Pundits across the political spectrum are suggesting that the election of Barack Obama as the 44th president of the United States has ushered in a new era of post-racial politics. What precisely this will mean is decidedly less than clear. What should be clear, however, but is already becoming unspeakable, is that race remains a factor in American life, even after Obama. Now more than ever it is crucial that we demonstrate the ways in which this is so. Broadly articulated, that is the aim of my presentation.
More specifically, I will focus on three challenges the after-Obama political moment presents. The first challenge is answering a seemingly straightforward question: What exactly is discrimination on the basis of race? Here, I will suggest that all too often we rush to answer that question without engaging its predicate: What exactly is race? I will offer a model for thinking about the social construction of race, which I will then employ to provide at least one answer to the question of what exactly is discrimination on the basis of race.
Next, I will discuss a significant doctrinal barrier to anti-racist legal reform that the Obama presidency inherits: the strict scrutiny regime of equal protection jurisprudence. Under this body of law, governmental racial consciousness that takes the form of invidious discrimination and governmental racial consciousness that takes the form of affirmative action are constitutionally processed in the same way. Until now, colorblindness has fueled this juridical racial project. After Obama, post-racialism is an additional ideological resource.
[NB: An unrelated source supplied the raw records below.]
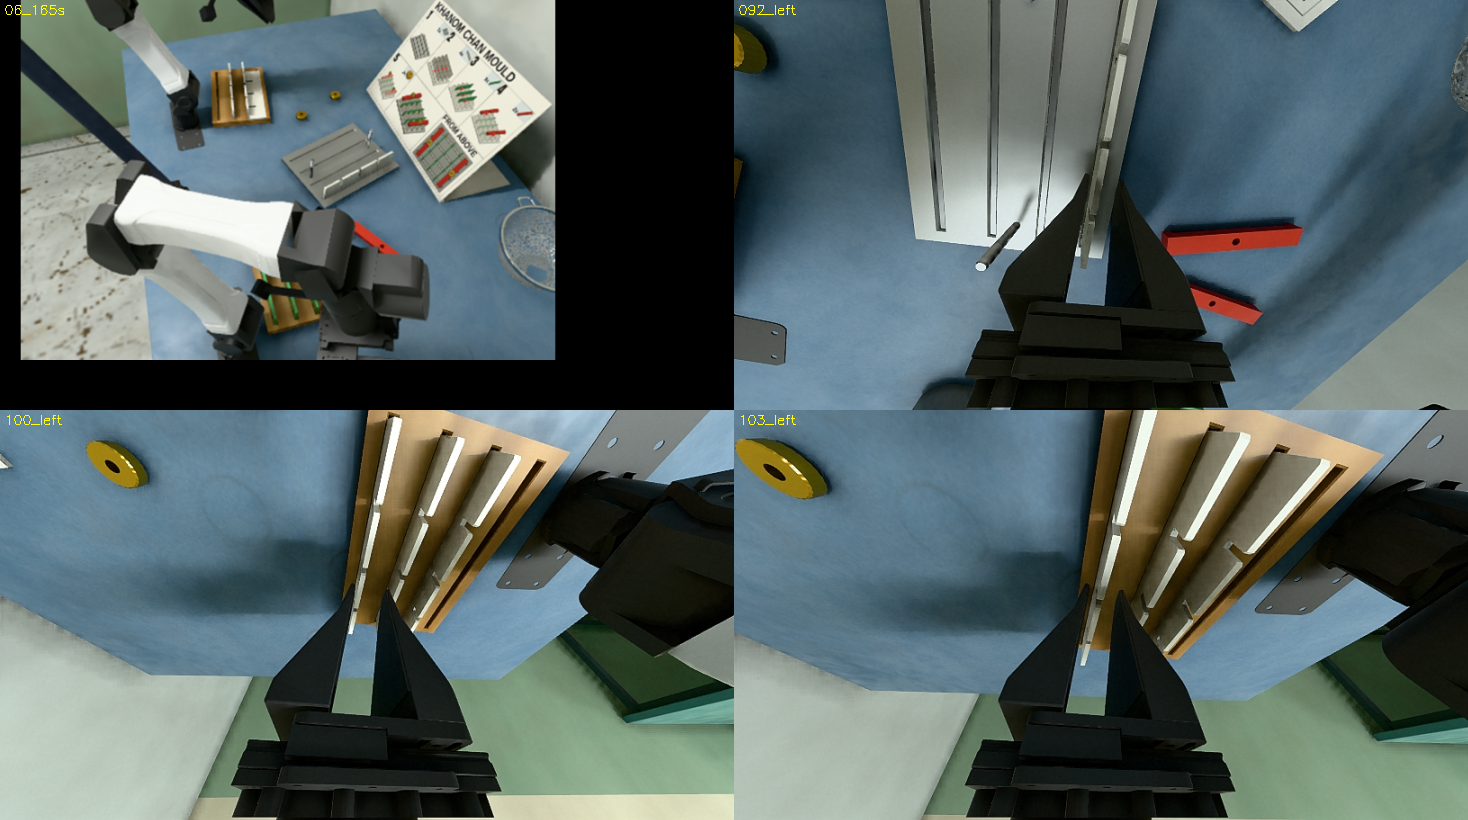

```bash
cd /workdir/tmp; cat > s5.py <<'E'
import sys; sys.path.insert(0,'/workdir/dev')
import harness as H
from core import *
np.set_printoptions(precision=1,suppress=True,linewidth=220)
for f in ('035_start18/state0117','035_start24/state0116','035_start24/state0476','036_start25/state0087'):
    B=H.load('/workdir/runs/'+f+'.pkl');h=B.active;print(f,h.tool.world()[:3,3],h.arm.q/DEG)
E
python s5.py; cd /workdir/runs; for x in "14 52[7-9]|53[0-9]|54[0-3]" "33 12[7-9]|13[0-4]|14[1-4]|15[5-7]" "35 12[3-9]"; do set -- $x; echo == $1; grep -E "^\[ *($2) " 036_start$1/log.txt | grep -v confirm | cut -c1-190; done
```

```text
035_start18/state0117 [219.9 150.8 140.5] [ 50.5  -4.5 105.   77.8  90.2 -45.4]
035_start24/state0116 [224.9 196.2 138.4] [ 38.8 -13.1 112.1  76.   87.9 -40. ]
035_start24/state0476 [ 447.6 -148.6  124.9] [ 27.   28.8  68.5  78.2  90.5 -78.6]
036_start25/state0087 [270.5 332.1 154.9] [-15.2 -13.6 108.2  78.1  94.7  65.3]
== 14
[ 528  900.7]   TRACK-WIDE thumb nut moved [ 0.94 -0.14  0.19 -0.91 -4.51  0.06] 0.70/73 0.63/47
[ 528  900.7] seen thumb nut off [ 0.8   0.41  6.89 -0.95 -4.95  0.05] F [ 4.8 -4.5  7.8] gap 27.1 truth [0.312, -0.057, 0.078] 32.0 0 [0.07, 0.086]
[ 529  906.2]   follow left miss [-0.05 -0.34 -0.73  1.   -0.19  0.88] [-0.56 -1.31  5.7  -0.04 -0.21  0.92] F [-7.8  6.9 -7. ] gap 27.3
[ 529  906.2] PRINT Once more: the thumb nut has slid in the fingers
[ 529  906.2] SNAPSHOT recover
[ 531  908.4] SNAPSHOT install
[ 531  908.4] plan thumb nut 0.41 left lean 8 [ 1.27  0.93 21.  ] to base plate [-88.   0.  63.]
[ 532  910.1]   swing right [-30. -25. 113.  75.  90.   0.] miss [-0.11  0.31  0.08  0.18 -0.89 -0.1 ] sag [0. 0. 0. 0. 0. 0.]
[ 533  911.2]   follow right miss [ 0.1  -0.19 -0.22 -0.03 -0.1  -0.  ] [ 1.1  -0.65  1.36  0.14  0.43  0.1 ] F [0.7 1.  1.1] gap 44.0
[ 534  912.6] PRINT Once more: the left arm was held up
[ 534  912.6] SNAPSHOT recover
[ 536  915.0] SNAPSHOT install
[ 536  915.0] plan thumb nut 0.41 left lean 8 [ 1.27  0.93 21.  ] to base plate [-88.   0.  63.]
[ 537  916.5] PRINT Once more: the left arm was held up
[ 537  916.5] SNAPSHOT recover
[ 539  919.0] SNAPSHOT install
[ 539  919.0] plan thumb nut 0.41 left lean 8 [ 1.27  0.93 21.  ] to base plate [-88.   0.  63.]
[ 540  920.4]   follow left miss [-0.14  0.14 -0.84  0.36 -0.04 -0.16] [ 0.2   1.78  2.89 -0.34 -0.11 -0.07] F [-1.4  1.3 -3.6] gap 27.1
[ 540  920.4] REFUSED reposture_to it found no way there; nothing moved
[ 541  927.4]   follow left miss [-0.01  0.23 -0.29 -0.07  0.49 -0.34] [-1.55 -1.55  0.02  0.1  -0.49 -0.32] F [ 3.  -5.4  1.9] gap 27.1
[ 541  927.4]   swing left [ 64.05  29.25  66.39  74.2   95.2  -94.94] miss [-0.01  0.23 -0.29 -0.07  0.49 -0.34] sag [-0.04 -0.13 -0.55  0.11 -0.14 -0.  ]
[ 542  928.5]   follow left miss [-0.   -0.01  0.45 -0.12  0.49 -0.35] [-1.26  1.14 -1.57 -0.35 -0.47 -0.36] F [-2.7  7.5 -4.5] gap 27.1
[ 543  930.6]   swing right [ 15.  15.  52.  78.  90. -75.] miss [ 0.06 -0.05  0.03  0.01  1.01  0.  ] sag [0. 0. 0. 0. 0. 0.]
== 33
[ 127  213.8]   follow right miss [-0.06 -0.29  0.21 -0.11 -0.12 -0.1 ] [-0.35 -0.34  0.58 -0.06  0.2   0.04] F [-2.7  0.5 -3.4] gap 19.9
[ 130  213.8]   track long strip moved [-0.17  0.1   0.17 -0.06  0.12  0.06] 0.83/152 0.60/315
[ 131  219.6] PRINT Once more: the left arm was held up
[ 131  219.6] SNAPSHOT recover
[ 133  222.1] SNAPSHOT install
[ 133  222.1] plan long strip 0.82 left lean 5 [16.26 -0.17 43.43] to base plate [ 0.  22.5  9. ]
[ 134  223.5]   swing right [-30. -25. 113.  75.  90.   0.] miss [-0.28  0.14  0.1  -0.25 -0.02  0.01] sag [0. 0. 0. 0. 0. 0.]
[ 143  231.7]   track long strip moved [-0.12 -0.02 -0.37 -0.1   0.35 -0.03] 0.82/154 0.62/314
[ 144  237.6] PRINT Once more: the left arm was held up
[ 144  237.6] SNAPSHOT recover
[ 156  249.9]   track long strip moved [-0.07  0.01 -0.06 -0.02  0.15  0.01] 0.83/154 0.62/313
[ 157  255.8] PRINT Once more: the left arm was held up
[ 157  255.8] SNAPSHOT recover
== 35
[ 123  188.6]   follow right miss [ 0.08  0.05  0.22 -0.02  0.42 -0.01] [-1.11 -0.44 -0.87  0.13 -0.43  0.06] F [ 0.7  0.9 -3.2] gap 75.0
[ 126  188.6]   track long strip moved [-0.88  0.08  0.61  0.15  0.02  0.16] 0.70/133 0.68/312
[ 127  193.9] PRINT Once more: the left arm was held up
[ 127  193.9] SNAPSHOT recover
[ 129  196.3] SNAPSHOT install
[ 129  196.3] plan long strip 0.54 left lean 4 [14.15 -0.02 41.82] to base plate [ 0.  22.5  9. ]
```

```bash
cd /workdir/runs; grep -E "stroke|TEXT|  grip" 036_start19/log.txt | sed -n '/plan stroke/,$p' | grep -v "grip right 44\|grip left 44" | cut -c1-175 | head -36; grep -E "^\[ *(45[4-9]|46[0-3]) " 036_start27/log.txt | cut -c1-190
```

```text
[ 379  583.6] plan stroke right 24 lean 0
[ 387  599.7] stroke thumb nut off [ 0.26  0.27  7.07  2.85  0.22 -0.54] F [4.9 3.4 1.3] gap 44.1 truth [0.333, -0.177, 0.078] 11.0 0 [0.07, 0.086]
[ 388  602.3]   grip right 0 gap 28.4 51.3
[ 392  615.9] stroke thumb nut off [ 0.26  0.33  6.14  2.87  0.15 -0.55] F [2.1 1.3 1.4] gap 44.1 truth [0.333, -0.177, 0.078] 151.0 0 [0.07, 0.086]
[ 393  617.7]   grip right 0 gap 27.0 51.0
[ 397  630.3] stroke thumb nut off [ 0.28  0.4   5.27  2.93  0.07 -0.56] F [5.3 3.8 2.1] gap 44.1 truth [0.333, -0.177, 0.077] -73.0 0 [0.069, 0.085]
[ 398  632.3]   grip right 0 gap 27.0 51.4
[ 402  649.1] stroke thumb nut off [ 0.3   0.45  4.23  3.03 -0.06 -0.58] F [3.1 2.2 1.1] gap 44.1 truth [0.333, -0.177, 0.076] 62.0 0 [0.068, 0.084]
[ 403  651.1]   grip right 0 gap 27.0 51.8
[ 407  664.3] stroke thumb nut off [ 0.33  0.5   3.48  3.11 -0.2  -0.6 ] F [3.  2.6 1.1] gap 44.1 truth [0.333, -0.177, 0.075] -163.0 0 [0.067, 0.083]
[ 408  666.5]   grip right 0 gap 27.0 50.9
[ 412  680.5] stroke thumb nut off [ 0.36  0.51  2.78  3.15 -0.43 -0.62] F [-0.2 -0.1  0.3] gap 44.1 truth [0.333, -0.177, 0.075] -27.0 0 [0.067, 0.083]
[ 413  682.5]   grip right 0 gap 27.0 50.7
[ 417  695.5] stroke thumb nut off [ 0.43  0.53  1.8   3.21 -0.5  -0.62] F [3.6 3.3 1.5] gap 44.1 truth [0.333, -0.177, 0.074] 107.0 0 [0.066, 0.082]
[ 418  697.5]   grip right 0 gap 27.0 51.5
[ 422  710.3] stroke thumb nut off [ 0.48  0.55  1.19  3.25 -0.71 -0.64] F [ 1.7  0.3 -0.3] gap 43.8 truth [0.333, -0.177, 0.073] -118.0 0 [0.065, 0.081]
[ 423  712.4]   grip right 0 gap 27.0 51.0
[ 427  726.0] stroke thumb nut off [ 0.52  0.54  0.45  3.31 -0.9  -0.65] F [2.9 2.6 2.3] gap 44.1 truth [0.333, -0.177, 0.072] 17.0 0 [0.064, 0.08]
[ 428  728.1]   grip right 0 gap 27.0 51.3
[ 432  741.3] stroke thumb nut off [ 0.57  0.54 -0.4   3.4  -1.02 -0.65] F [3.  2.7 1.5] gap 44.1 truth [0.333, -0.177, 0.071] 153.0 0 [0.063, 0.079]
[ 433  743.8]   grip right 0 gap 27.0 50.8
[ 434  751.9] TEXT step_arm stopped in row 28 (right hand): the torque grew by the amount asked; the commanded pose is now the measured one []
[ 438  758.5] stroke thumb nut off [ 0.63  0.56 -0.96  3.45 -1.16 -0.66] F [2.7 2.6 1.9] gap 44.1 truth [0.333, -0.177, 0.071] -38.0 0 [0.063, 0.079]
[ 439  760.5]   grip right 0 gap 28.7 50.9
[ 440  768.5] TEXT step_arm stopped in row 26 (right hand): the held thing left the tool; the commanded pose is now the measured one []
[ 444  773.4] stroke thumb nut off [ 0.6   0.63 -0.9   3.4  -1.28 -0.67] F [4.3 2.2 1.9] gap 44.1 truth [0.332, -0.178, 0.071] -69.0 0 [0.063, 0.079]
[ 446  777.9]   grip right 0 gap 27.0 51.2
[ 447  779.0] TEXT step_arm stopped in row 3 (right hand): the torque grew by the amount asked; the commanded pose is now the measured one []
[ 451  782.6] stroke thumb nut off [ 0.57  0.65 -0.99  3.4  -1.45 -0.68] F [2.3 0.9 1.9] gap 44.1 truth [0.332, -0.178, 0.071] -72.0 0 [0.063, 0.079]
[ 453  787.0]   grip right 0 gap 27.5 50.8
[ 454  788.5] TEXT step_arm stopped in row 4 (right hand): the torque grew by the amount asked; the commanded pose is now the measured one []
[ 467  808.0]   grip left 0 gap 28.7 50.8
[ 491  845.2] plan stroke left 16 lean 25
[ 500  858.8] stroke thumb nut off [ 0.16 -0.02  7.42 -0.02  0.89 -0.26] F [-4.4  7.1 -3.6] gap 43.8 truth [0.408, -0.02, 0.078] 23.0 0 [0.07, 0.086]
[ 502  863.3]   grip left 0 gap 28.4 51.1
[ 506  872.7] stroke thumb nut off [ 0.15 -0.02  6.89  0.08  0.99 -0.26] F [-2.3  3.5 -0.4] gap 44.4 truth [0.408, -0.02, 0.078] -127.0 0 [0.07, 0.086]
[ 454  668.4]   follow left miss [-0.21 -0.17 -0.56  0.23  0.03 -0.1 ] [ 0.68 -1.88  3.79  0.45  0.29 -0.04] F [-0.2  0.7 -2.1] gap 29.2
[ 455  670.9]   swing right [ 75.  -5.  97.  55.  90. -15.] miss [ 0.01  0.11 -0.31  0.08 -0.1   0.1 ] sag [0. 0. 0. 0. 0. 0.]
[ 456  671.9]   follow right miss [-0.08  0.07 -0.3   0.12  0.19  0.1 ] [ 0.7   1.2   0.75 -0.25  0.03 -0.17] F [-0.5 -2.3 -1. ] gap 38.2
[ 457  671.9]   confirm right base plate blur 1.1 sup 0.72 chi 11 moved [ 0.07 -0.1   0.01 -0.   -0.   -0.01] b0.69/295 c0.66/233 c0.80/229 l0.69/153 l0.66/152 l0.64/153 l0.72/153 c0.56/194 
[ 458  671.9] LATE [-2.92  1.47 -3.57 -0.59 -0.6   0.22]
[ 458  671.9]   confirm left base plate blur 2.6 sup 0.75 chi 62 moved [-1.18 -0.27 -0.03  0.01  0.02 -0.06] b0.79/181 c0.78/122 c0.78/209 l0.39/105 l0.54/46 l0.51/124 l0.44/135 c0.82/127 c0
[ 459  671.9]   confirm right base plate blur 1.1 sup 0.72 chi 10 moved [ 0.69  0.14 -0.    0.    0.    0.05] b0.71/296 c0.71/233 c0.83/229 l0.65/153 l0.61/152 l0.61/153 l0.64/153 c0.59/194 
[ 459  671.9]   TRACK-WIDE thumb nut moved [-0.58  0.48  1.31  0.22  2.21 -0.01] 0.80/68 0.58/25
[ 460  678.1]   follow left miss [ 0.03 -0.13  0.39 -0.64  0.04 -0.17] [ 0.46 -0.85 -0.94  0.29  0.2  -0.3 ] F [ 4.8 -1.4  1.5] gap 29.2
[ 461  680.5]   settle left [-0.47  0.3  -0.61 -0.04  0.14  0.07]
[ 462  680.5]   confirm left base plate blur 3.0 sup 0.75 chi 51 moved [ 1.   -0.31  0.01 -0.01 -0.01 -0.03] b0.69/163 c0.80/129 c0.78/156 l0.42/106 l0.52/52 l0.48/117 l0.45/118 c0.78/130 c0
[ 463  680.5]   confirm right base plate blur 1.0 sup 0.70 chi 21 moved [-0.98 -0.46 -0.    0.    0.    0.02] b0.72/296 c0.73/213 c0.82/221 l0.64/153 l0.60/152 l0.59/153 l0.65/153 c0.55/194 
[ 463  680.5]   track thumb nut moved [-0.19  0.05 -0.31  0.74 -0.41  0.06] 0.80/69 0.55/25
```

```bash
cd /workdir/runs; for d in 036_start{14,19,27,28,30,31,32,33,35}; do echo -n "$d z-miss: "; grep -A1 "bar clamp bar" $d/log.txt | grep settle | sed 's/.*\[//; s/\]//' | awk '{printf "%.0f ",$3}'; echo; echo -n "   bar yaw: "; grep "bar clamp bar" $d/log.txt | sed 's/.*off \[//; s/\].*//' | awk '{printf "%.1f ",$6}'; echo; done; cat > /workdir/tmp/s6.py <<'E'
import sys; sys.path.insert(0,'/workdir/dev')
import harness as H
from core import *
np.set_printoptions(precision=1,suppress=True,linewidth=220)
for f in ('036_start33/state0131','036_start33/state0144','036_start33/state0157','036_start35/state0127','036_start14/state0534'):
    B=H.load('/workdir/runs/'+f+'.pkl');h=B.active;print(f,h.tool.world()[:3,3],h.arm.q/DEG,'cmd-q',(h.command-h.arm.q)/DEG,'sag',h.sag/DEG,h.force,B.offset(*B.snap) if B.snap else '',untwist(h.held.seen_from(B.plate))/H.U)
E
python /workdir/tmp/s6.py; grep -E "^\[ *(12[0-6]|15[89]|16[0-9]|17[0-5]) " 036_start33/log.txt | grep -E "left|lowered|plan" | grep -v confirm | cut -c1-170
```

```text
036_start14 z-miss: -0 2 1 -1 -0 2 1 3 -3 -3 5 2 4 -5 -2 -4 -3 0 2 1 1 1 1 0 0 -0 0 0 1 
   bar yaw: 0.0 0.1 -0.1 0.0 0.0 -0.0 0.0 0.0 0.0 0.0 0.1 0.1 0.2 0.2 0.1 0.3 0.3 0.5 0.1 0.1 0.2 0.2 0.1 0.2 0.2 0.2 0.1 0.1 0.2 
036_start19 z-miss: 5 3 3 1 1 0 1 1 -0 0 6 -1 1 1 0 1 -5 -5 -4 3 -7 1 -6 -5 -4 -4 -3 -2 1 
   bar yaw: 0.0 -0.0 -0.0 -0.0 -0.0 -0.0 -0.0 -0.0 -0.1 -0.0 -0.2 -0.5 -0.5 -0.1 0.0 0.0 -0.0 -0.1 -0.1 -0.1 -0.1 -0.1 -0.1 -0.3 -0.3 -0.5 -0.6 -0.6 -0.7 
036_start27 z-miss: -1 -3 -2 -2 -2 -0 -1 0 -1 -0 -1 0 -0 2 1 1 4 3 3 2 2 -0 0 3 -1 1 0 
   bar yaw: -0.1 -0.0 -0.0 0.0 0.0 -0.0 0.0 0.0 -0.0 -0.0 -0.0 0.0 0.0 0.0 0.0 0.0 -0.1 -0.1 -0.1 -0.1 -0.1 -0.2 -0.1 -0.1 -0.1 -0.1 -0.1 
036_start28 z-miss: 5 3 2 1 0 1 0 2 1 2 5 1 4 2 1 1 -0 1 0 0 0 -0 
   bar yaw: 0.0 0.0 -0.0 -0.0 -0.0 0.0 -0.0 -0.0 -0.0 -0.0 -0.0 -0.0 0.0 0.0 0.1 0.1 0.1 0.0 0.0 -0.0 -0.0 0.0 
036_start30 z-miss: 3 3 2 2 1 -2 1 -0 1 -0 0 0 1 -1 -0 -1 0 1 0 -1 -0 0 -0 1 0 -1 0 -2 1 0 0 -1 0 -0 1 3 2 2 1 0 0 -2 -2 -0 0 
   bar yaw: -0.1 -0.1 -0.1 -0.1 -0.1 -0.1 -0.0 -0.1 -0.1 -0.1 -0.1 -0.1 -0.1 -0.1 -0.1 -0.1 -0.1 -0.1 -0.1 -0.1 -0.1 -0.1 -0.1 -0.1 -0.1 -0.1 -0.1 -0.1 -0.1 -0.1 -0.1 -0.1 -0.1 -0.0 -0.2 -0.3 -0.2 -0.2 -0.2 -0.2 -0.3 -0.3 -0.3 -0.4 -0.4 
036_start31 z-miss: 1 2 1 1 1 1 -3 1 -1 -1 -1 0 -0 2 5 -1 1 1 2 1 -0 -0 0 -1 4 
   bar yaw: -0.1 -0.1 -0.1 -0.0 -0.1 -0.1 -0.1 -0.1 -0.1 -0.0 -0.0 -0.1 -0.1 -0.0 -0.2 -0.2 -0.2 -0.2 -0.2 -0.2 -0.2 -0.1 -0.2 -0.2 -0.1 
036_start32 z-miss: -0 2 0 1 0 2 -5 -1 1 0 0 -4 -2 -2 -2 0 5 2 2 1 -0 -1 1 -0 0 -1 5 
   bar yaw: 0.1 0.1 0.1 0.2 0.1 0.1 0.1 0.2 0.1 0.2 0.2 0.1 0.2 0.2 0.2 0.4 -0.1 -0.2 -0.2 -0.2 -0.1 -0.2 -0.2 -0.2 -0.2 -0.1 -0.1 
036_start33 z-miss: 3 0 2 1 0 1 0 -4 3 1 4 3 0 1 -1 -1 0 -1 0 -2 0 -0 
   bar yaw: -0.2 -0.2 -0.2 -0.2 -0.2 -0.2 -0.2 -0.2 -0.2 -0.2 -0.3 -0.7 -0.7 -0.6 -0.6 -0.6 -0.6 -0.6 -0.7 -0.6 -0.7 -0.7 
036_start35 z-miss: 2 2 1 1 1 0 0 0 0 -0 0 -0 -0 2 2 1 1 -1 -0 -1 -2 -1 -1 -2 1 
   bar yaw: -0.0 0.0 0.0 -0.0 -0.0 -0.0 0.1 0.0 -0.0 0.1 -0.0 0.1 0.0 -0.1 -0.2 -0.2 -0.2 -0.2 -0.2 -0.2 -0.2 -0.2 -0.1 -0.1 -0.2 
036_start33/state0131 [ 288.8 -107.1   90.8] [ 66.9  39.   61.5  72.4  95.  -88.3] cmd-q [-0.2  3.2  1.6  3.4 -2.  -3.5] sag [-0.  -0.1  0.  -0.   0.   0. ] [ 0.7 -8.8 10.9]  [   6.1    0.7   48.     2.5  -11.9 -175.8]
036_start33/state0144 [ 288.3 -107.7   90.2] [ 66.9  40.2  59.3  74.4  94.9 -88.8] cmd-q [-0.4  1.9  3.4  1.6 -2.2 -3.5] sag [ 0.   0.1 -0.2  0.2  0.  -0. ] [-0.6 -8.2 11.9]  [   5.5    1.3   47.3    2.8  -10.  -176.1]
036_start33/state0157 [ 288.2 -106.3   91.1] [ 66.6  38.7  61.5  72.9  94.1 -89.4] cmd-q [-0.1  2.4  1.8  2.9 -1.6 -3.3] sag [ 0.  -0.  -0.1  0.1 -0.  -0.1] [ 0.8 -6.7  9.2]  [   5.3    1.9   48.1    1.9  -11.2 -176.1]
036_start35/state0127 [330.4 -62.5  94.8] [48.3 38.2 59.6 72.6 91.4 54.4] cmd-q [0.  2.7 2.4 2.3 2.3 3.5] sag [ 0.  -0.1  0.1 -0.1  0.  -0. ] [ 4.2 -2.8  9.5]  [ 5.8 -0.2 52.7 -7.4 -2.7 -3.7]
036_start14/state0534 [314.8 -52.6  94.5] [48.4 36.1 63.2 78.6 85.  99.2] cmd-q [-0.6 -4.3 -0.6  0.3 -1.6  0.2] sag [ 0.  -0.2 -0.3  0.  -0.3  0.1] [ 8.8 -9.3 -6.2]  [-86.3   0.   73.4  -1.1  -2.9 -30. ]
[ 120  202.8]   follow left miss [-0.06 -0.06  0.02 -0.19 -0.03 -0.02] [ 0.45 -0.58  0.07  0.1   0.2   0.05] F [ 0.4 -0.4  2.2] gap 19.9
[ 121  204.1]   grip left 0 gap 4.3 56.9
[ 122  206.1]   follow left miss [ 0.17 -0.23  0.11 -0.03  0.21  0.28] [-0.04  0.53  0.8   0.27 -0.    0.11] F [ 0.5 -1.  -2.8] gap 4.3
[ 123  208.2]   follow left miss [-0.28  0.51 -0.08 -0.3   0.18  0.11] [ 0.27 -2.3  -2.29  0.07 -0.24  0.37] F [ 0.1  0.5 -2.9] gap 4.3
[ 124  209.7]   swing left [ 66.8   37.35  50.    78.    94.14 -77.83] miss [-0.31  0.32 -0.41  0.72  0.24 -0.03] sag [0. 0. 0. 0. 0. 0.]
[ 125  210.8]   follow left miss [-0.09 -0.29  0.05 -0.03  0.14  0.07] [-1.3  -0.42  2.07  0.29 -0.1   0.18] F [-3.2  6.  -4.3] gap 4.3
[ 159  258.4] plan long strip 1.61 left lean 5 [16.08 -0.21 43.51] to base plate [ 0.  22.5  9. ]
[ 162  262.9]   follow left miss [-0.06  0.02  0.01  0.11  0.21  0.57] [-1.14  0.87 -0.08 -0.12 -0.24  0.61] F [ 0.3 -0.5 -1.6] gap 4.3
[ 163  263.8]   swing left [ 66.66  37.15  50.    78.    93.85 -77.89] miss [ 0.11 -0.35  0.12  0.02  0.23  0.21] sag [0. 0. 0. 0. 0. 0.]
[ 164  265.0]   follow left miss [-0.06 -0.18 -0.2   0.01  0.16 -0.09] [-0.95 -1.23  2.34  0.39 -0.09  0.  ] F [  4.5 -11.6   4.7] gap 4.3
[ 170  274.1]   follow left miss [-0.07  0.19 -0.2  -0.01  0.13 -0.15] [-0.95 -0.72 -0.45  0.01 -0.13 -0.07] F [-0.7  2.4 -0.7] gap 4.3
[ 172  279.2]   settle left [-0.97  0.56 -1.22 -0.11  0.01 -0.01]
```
I will explain why it is important that we contest this racial project and outline one strategy we might employ to do so.
A final racial challenge after Obama is to delineate structural and historicized accounts of racism. Omi and Winant provide one such account in Racial Formation. I will offer another one under the rubric of “racial naturalization.”
This topic will be presented on Friday, April 17th at 9:15 a.m. as part of the opening keynote address.
Select Publications
Editor (with Rachel Moran) “Critical Race Law Stories,” Foundation Press, 2008.
Editor (with Donald Weise), “Time on Two Crosses: The Collected Writings of Bayard Rustin,” San Francisco: Cleis Press, 2003.
Editor (with Dwight McBride and Donald Weise), “Black Like Us: A Century of Lesbian, Gay and Bisexual African American Fiction,” San Francisco: Cleis Press, 2002.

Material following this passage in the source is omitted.